La traducción permite
además introducir nuevos modelos de expresión en la lengua receptora, al
crear o calcar por mimetismo nuevas estructuras formales y léxicas2.
Así ocurrió, por ejemplo, en la mal llamada Escuela de Traductores de
Toledo, en la época de mecenazgo del rey Alfonso X (1252-1287), cuando
equipos de traductores (en los que podían participar un arabista y un
romancista, un enmendador, un capitulador y un glosador) se ocuparon de
verter indirectamente en lengua romance obras árabes sobre astronomía y
astrología, después de haberlas traducido al latín. El castellano se
benefició así, gracias a la traducción, de la creación de una prosa
científica propia. Es probable que fueran los colaboradores judíos los
que indujeran al rey a usar el castellano como lengua de destino, por su
aversión al latín, instrumento de la Iglesia cristiana.

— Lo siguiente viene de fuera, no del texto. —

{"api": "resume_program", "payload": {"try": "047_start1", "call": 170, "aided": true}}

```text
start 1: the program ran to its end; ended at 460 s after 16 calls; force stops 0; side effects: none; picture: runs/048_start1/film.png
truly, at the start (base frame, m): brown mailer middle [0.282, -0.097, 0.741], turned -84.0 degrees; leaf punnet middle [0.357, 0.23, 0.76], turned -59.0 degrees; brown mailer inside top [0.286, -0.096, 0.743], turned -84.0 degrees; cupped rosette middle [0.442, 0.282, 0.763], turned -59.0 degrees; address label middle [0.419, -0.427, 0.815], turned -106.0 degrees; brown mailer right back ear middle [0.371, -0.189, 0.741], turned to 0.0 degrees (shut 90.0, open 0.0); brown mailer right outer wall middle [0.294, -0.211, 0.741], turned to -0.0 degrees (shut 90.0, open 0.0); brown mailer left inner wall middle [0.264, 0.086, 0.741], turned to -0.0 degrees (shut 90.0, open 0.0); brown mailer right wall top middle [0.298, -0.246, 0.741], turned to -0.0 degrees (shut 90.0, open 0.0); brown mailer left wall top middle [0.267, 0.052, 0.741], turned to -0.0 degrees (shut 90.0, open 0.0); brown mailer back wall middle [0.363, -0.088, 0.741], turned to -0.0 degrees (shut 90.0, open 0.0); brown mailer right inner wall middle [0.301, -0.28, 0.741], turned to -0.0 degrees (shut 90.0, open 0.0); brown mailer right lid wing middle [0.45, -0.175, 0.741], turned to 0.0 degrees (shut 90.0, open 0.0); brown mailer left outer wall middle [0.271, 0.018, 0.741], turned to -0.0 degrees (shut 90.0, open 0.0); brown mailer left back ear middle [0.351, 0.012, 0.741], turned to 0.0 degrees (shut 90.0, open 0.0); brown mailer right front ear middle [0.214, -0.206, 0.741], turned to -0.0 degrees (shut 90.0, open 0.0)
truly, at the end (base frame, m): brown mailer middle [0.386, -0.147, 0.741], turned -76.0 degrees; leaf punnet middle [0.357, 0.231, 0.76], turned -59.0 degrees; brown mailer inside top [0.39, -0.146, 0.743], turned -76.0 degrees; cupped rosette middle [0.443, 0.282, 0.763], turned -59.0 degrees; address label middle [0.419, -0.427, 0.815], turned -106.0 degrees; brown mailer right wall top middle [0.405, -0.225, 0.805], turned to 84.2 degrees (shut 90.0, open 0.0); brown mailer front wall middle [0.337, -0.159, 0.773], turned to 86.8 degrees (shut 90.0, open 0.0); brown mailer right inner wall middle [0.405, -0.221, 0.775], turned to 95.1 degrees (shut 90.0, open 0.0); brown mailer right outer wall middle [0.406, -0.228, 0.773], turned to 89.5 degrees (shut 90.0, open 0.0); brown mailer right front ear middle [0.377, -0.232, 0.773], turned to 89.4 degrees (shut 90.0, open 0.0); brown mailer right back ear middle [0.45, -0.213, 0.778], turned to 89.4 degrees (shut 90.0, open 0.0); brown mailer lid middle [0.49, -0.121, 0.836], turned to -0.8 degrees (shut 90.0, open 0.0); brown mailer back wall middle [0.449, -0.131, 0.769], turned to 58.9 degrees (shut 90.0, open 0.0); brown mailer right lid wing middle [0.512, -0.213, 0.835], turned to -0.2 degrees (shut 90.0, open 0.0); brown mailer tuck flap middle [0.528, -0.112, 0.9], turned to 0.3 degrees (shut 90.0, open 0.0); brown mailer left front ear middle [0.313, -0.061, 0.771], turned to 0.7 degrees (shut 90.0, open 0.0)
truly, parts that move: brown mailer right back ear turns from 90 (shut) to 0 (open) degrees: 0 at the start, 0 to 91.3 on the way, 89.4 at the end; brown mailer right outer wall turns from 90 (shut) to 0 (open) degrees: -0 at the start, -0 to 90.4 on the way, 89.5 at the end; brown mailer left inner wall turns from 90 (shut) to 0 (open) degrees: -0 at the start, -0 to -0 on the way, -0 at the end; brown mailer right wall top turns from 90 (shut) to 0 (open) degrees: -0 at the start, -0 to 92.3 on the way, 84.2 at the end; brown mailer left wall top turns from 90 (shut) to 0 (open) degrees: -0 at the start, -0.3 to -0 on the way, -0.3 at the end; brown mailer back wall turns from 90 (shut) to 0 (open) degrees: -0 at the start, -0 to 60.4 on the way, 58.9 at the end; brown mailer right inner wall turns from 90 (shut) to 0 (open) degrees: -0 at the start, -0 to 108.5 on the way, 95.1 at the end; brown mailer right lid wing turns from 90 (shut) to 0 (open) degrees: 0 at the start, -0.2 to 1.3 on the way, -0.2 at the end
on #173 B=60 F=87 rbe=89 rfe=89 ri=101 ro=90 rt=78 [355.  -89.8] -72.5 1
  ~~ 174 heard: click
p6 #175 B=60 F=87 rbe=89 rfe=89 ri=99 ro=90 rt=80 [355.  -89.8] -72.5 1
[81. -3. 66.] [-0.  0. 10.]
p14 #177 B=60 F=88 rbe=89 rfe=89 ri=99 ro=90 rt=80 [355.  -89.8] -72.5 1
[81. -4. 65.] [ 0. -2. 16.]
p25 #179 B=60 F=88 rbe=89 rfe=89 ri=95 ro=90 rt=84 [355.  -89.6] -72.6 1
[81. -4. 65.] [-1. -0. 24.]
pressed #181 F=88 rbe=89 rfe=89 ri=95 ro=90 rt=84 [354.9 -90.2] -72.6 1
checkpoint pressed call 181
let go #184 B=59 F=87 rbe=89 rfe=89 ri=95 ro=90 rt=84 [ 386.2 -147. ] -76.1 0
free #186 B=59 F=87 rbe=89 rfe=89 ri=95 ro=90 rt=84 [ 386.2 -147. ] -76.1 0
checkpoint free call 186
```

También fue
decisiva, claro está, la tendencia de todas las lenguas vulgares a
desarrollar un modo de expresión que pudiera competir con el latín como
instrumento didáctico. De todos modos, esta capacidad de enriquecimiento
de la lengua receptora, que es consecuencia de la capacidad polinizadora
de la traducción, puede en ocasiones transmutarse en contaminación: así
ocurrió, por ejemplo, en el siglo
XVIII, cuando tuvo lugar una
desmesurada presencia del galicismo, consecuencia del sinfín de
traducciones hechas a partir del francés, no siempre por personas
suficientemente cualificadas. Resulta interesante descubrir cómo los
debates de la época sobre cuestiones léxicas y sintácticas están muchas
veces cargados ideológicamente: la crítica al galicismo puede venir
acompañada de una motivación política, separando así a galófobos de
galófilos. La alusión al galicismo, evidentemente, tiene su contrapunto
en la defensa de la lengua castellana.
Igualmente,
la traducción cumple una función literaria, pues los traductores
importan géneros o modelos literarios que pueden resultar desconocidos
en la lengua de llegada.
Así, por
ejemplo, en la renovación de la lírica áurea española tuvo una
importancia decisiva la traducción que Boscán hizo de
Il Cortegiano de Baldassare
Castiglione, que fue publicada en Barcelona en 1534 y que supuso un paso
más en los avances iniciados seis años antes, cuando Boscán comenzó a
probar «en lengua castellana sonetos y otras artes de trovas usadas por
los buenos autores de Italia» (1957: 89), siguiendo así los consejos del
embajador italiano Andrea Navagero. Evidentemente, esta situación se
repite en muchos otros contextos:
así, por ejemplo, en el periodo realista, y limitándonos
simplemente al campo de la novela, es destacable la importancia que tuvo
la recepción de Stendhal y Balzac entre 1868 y 1880 por su papel como
autores que determinaron la transición del Romanticismo al Realismo; la
irrupción de Zola y el Naturalismo entre 1880 y 1890; el surgimiento del
espiritualismo (1890-1900) gracias a la influencia de una serie de
autores franceses y rusos; la presencia de Eça de Queiroz y su
anticlericalismo; las traducciones de novelistas norteamericanos como
Hawthorne, Poe y Twain; la abundante traducción de cuentos y la labor
desarrollada por las publicaciones periódicas en la difusión de estos y
muchos otros autores3.
La traducción también logra
una función interpretativa, dado que las sucesivas traducciones de una
misma obra revelan sus nuevas facetas y resultan muchas veces relecturas
actualizadas de ella4.
Este fenómeno, habitualmente definido como «retraducción», es debido a
causas muy diversas: sustitución de versiones anteriores, que pueden
resultar defectuosas, por patente incompetencia del traductor o por
haberse desarrollado en condiciones poco propicias (contextos de
censura, traducciones hechas a partir de versiones intermedias o a
partir de originales poco fiables, etc.); revisiones llevadas a cabo con
el fin de alcanzar un nuevo público (por ejemplo, lectores infantiles y
juveniles o hablantes de una determinada variedad dialectal); posible
«caducidad» de las versiones anteriores (necesidad de actualización, con
el fin de satisfacer las necesidades de los nuevos receptores). De
hecho, esta última circunstancia suele muchas veces asociarse con un
supuesto carácter secundario de la traducción respecto a los textos
originales, presentados como paradigmas absolutos de corrección, y sería
consecuencia, por tanto, de una cualidad intrínseca de las traducciones.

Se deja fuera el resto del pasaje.